So Gaurang is going to share with us how agents can validate, fix, and describe formulas right inside setup, and why that matters, especially if you’ve inherited an org or you need to do something super fast. We also touch on Agentforce Vibes, which you heard in last week’s episode with Tiaan and some developer workflows and kind of what it means to build smarter with tools using AI. So if you’re like me and you’ve ever stared at missing parentheses and wondered why your formula won’t save, this episode’s for you. And with that, let’s get Gaurang on the podcast. So, Gaurang, welcome to the podcast.

Gaurang Mathur:
Hey, Mike. Thank you. Thanks for having me.

Mike:
Absolutely. Well, after we talked with Cheryl, it was important that I get a lot of the people that she works with on the podcast, because you guys are doing some really exciting things around set up with Agentforce, I think I said that correctly, and just some of the things with agents. So let’s get started with tell everybody what you do at Salesforce and how you got there.

Gaurang Mathur:
Yeah, sure. Thanks. So my journey has been pretty interesting to where I am today. I started off as a PM for the caching group, which is again, a platform product. Platform Cache is something that’s widely used, and that queue is helping a lot of ISVs to accelerate and perform, make their applications better perform.

And over the past five years, I’ve also managed products in the Experience Cloud Search space, and now I’m currently managing two Agentic products, which is again, hardcore platform products meant for our Salesforce admins and developers, the superheroes in the whole ecosystem of Salesforce.

Mike:
Yeah.

Gaurang Mathur:
And as part of that, as you mentioned, I closely work with Cheryl on the Agentforce setup, or setup with Agentforce, and over there, I am managing the space for formulas. I think that’s where I’m going to talk mostly about in today’s podcast. And the other product that I’m managing is Agentforce Vibes, which is again, zero to one product that we have all built over the last few years. There, I’m creating an MCP tool, which is basically making that agent much more smarter and getting a lot of ecosystem teams within Salesforce to contribute that, and then make it better in generating whatever metadata that it generates. So yeah, that’s my portfolio here in Salesforce.

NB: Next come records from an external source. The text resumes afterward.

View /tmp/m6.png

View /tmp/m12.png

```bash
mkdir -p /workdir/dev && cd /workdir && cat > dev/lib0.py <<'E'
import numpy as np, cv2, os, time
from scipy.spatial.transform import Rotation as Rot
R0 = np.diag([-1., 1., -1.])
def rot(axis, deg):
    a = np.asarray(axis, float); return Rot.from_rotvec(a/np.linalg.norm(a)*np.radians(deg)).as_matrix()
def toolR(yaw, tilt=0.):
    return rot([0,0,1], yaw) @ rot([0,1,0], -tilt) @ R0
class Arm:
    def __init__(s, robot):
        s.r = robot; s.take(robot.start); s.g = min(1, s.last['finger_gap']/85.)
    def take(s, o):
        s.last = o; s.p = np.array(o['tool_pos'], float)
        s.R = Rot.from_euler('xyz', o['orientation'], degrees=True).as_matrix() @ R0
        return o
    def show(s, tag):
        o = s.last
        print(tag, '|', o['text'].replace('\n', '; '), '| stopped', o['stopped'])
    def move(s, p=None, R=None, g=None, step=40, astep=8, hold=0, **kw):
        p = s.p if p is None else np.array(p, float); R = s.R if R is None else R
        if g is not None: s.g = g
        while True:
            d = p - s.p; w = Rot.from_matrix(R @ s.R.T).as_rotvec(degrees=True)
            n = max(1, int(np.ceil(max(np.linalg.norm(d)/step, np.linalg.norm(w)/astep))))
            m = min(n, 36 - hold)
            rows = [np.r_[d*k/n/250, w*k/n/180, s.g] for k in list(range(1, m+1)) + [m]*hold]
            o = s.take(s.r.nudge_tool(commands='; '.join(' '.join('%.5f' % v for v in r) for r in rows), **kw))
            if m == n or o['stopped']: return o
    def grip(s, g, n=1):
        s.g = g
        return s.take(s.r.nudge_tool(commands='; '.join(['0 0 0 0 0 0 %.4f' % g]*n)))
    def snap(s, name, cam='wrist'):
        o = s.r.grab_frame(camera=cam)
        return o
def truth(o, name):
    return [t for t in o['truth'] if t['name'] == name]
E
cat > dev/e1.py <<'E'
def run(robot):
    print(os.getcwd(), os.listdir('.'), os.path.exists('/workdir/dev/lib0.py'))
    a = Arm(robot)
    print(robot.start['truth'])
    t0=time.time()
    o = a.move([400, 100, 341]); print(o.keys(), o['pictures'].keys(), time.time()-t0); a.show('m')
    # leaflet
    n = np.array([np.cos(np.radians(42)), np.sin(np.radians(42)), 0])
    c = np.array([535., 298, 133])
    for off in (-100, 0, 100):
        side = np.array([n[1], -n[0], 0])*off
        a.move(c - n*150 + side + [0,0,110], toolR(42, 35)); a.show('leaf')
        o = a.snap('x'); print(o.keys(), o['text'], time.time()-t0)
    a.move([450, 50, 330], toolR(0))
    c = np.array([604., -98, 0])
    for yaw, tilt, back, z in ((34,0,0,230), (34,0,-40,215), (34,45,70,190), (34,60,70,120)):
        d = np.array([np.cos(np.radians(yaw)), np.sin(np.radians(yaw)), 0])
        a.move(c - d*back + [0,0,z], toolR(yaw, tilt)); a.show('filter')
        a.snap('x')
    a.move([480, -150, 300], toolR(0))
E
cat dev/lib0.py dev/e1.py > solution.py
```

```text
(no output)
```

We are part of this whole group called as AIF Dev. That’s where we’ve got Tiaan, I think one of the other guests in the previous podcast, Cheryl, and Manish. These are the folks that I’m working with, and excited to be in this whole space in the current year.

Mike:
Yeah, wow. Two products. So you sleep only a couple hours a night, I’m guessing?

Gaurang Mathur:
Yeah. I mean, these days, agents have been keeping us alive. I mean … And so yeah, I’m just, as I sometimes joke with my family, I’m making agents smarter. That’s what we work on, so yeah.

Mike:
Right, right. Well, let’s talk about formulas because I think I go back to, boy, 10, 15 years ago, a staple in admin track was always a best practices on formulas and validation rules. And I always felt like formulas as an admin was as close as some people felt to getting to code, because we could carry over a lot of the stuff that we’d learned in different spreadsheets into formulas. So tell me a little bit about what you’re doing with formulas and setup and how that works.

Gaurang Mathur:
Yeah, thanks. I mean, I think you touched on a very fundamental point. And before I get into the actuals of what we are trying to do, but I’d like to double click on what you just mentioned, Mike, which is formulas have been a very legacy product within Salesforce. They have been integral in the whole platform since, I mean, a very long time, and I’m quite excited to carry that legendary thing. I’ll just share some numbers with you in terms of how big and the scale of impact that formula has in the whole ecosystem.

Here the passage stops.